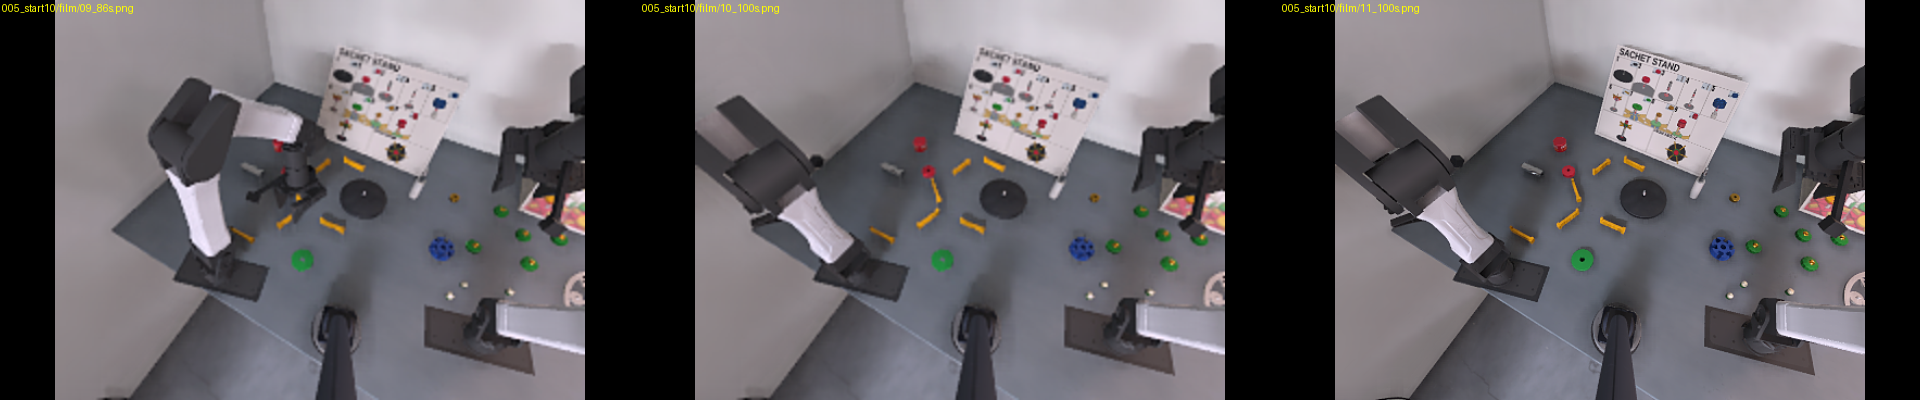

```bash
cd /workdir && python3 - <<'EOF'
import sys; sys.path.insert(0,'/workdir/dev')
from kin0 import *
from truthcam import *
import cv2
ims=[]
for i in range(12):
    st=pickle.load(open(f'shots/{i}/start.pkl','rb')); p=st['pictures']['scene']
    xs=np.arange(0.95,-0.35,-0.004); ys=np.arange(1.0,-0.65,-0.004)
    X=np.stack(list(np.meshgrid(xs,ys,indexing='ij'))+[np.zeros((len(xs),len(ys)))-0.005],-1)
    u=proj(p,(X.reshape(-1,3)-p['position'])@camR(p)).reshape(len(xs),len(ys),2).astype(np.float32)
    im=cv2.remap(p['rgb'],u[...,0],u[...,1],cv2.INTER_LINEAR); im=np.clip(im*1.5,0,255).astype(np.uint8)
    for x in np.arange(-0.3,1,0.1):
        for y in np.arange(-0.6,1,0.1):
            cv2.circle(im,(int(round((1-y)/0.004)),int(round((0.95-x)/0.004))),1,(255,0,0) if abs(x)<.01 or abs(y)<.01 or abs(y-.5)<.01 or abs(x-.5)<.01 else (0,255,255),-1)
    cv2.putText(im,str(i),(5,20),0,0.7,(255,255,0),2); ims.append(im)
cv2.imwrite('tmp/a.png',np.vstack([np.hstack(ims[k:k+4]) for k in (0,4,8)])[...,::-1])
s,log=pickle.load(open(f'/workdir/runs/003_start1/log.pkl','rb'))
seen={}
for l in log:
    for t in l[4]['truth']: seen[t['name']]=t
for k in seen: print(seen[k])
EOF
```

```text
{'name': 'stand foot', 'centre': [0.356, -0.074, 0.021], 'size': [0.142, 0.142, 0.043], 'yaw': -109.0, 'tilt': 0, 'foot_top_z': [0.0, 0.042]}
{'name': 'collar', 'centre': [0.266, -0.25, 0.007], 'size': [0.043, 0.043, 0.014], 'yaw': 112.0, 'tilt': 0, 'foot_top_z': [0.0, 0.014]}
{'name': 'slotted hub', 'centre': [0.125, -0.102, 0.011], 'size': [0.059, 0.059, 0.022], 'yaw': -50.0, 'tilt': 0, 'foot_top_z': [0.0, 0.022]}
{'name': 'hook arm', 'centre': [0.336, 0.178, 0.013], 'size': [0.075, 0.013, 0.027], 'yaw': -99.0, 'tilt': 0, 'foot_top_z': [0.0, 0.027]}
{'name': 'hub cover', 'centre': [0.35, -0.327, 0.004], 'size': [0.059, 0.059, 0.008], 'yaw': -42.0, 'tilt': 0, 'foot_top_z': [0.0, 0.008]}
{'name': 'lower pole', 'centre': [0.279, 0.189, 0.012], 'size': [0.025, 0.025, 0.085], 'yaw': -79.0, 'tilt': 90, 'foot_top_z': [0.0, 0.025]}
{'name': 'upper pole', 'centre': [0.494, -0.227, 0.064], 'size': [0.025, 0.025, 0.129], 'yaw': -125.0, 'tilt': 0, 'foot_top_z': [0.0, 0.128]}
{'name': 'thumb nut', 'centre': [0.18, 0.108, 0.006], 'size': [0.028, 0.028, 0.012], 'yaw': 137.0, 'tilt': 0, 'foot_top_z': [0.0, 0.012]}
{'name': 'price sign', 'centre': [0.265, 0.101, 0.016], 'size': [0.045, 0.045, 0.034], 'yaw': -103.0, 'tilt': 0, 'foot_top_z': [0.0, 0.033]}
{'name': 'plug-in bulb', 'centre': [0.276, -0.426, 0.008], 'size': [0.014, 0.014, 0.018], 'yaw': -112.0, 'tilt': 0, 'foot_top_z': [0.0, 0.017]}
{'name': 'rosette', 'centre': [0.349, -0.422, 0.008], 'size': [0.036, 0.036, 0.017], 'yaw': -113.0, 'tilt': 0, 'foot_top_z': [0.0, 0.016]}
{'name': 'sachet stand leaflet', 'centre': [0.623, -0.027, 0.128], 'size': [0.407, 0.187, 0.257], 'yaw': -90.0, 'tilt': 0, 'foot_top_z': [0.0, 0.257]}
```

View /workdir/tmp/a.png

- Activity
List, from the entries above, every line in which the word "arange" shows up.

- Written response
    xs=np.arange(0.95,-0.35,-0.004); ys=np.arange(1.0,-0.65,-0.004)
    for x in np.arange(-0.3,1,0.1):
        for y in np.arange(-0.6,1,0.1):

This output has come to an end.